海洋空間佳本


流浪の月 流浪の月」★★★★★
凪良ゆう
東京創元社

2022.10.9 記
凄まじいパワーを持つ小説だった。
舞台設定自体は新奇なものではなく、どちらかというと類型的とさえ呼べるものだが、そこで読者を捉えて離さない、引きずり込む膂力がものすごい。

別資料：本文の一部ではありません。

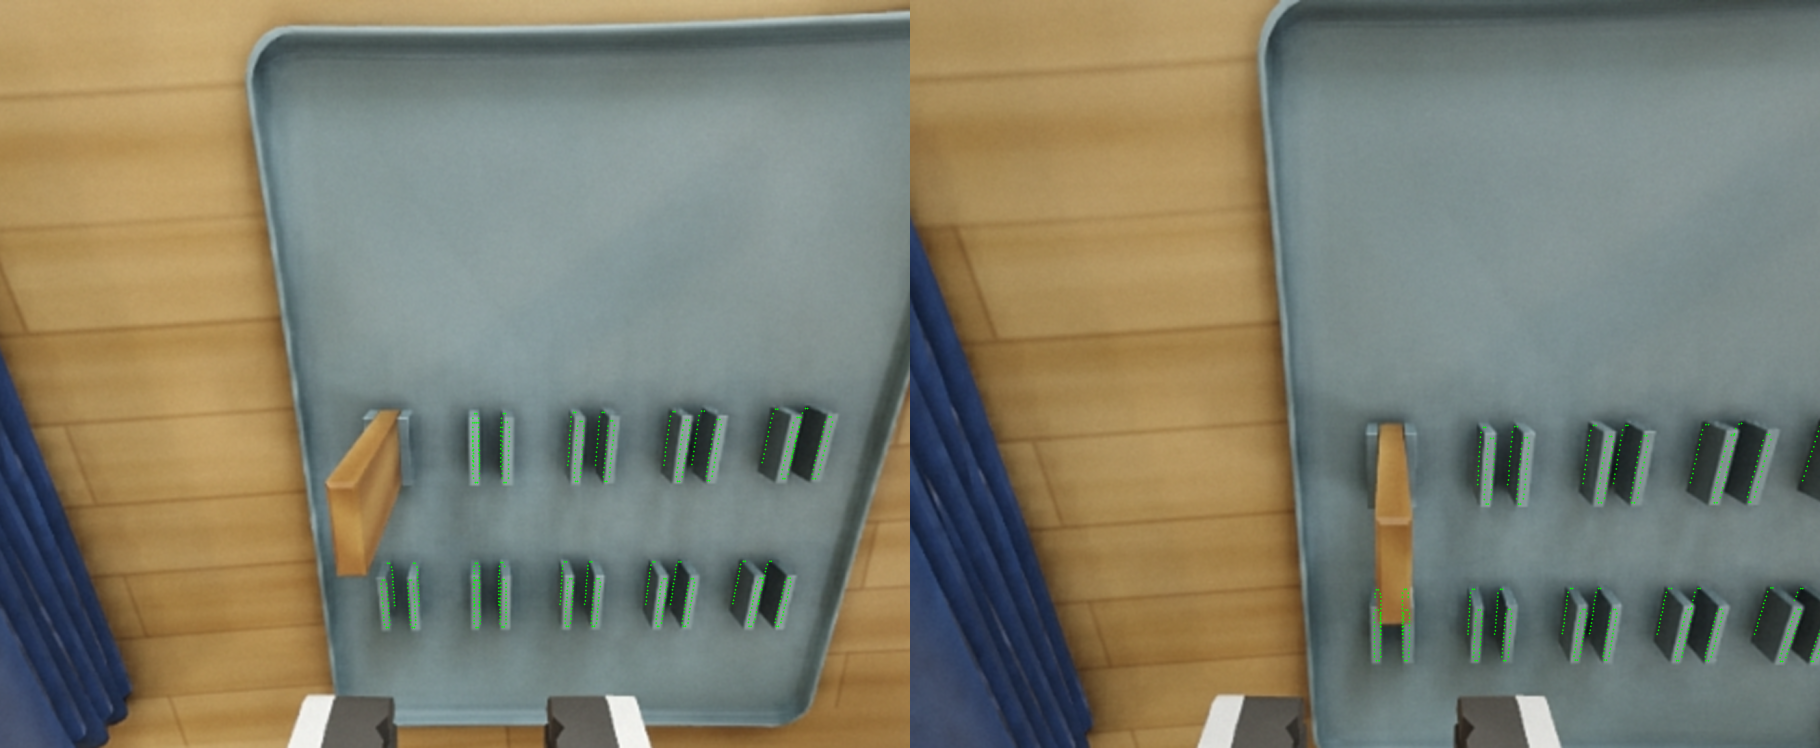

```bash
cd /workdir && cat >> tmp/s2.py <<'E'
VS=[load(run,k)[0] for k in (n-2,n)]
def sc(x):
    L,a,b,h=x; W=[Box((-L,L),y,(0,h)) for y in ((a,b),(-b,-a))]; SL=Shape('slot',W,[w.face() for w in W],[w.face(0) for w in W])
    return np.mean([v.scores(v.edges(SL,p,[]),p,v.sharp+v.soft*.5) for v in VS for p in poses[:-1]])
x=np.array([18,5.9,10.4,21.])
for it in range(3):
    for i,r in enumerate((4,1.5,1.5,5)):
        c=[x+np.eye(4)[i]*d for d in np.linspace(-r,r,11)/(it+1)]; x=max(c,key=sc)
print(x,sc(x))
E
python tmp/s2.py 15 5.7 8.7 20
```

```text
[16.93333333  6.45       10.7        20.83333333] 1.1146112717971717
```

社会に適合しない特殊なパーソナリティーを主要な登場人物に据えているように見せながら、実はそうではなく、誰の中にも存在する、それでいて意識的かどうかを問わず日頃目を向けないようにしている本質を刺激し、抽出して訴えかけているのだということに、すべての読者は早晩気付くことになる。
デジタルタトゥーといった新種の絶望的な要素を活かし、時代性も上手く反映しつつ。

誰しもが、一切の束縛や忖度に絡めとられることなく、心の求めるまま自由に生きたいという願望をどこかに秘めながら、外部との折り合いを付けて、何某かを抑え我慢して、日々暮らしている。
しかし、それはそもそも必要なことなのだろうか?
大脳新皮質が発達してしまい、また相対的に極めて高い社会性を備えてしまったが故に、種特有の様々な病理を抱えている人間という動物は、果たして合理的な存在と言えるのだろうか?
幸せな生き物なのだろうか?
もちろん著者の意図したところではないだろうが、上質なエンターテイメントノヴェルでありながら、文化人類学にも通じる哲学的な問いを投げ掛けている、大仰ではあるが、そんな風にも感じてしまった。

「わたしの手にも、みんなの手にも、ひとつのバッグがある。それは誰にも代わりに持ってもらえない。一生自分が抱えて歩くバッグの中に、文のそれは入っている。わたしのバッグにも入っている。中身はそれぞれ違うけど、けっして捨てられないのだ。」